Head-Mounted Virtual Reality (VR) is generally discussed as a gaming technology, praised for its capacity to simulate experiences that are psychologically real. Think, Ready Player One or Star Trek’s Holodeck. However for Facebook (who hold a dominant 39% share of the VR market) VR is not simply a gaming device but – as we unpack in our research a new frontier for social media, framed by Zuckerberg as a “new kind of social computing platform.”

Treating VR as a gaming technology only grossly underestimates its potential impact on society. Modern VR devices are extractive digital sensors capable of rendering the body in such granular detail that your use of a VR headset is likely biometric: a term from computer security that refers to personal data that is derived from our unique behavioural or physical characteristics, which can then be used to confirm our identity, or track us more accurately. What we do in VR, how we look, and how we react, offers unparalleled insights into our cognition that we’re only just beginning to understand.
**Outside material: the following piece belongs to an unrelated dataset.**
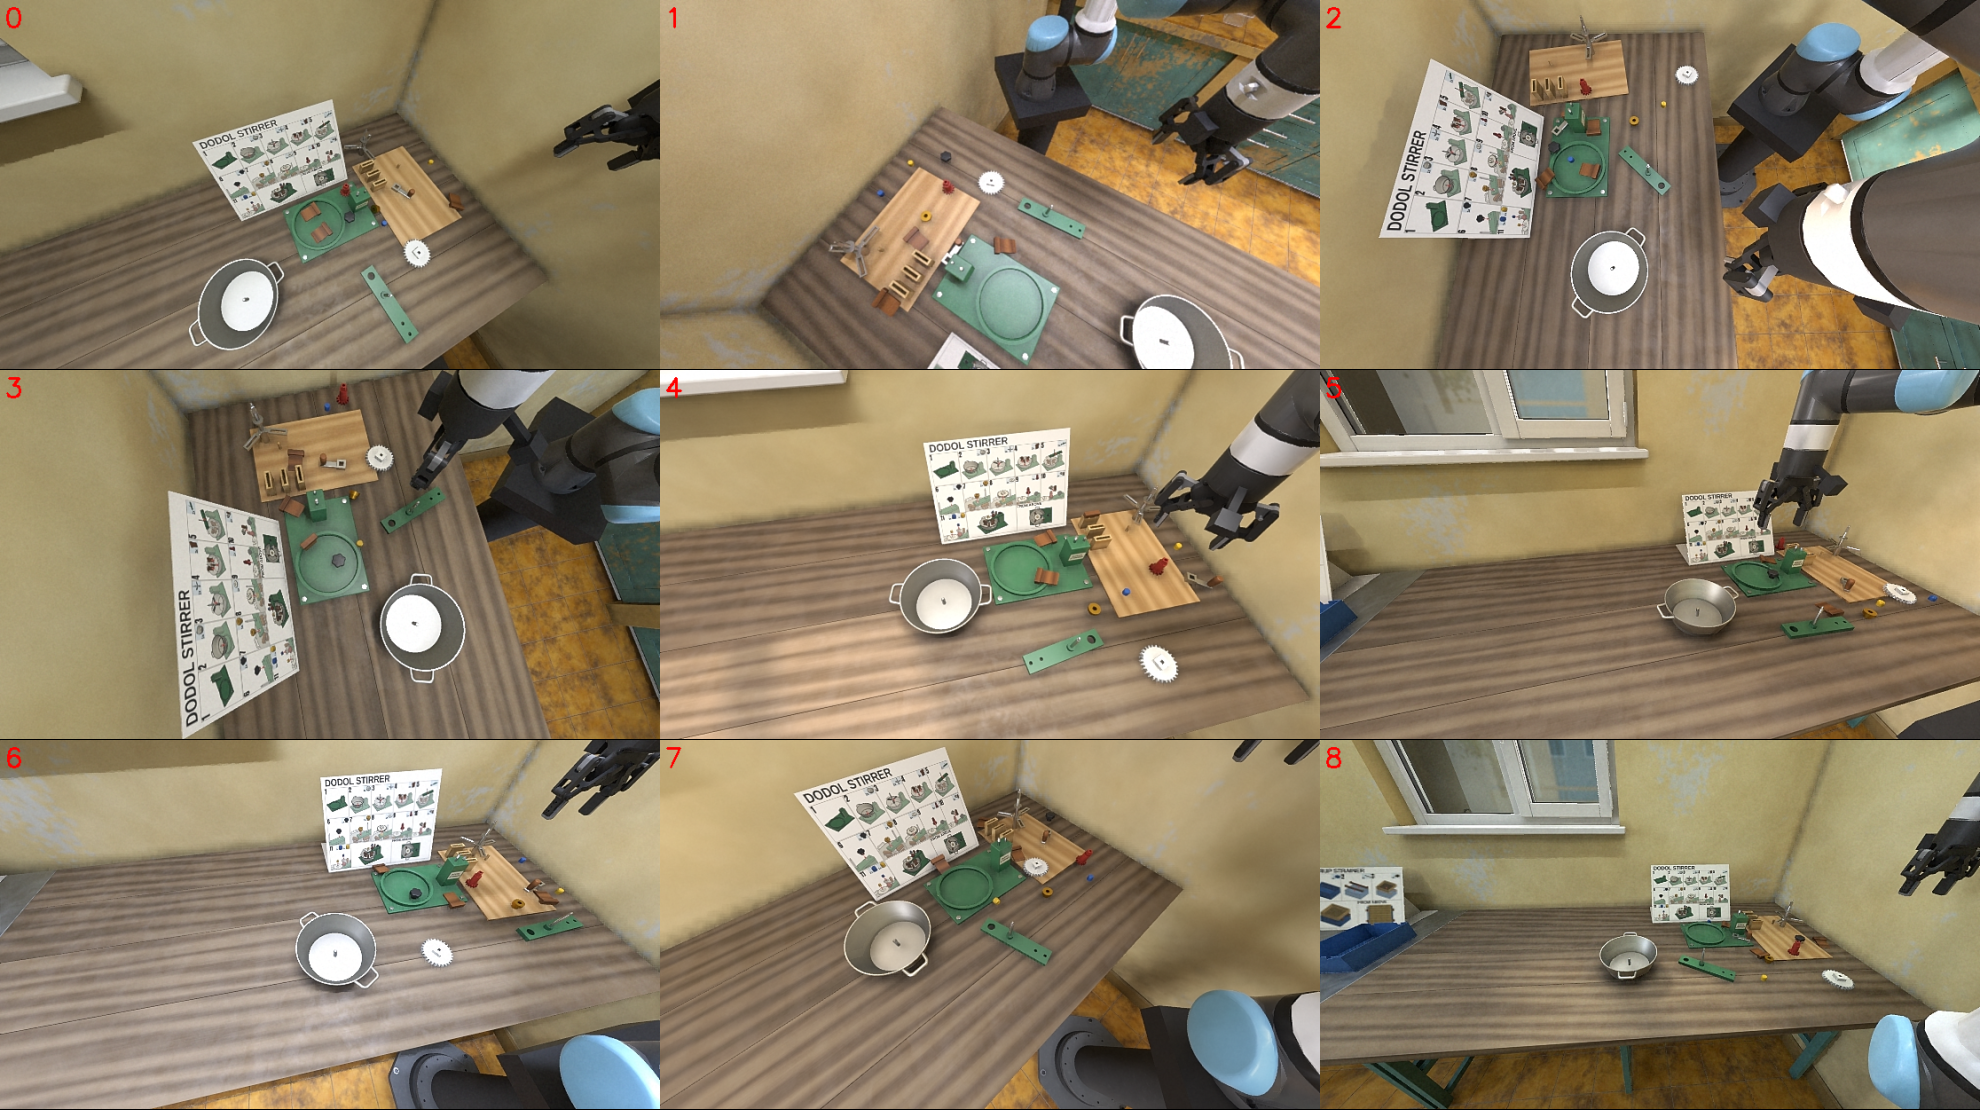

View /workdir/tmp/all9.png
While this might be a mundane concern in the context of your performance at the lightsaber music game Beat Saber, VR is increasingly being adopted as a tool in workplaces. Walmart has been promoting employees based (in part) on performance at VR tasks since 2019. In September 2020, Facebook introduced ‘Infinite Office‘ – a vision for a PC experience fully enclosed by Facebook’s platform – and a video of Japanese grocery store FamilyMart’s VR-controlled robot stocking shelves recently went viral.

These possible futures for VR bring with them the enormous risks we have already seen in the use of algorithms, data analytics and automated decision making in other contexts, such as the Federal Government’s ‘Robodebt’ scheme and the use of facial recognition in policing in the United States. While VR can generate vast quantities of data, it is not objective or free of bias. As Lisa Gitelman and Virginia Jackson put it, data is never raw. It is always “cooked” — collected, stored, and circulated with particular aims and logics in mind.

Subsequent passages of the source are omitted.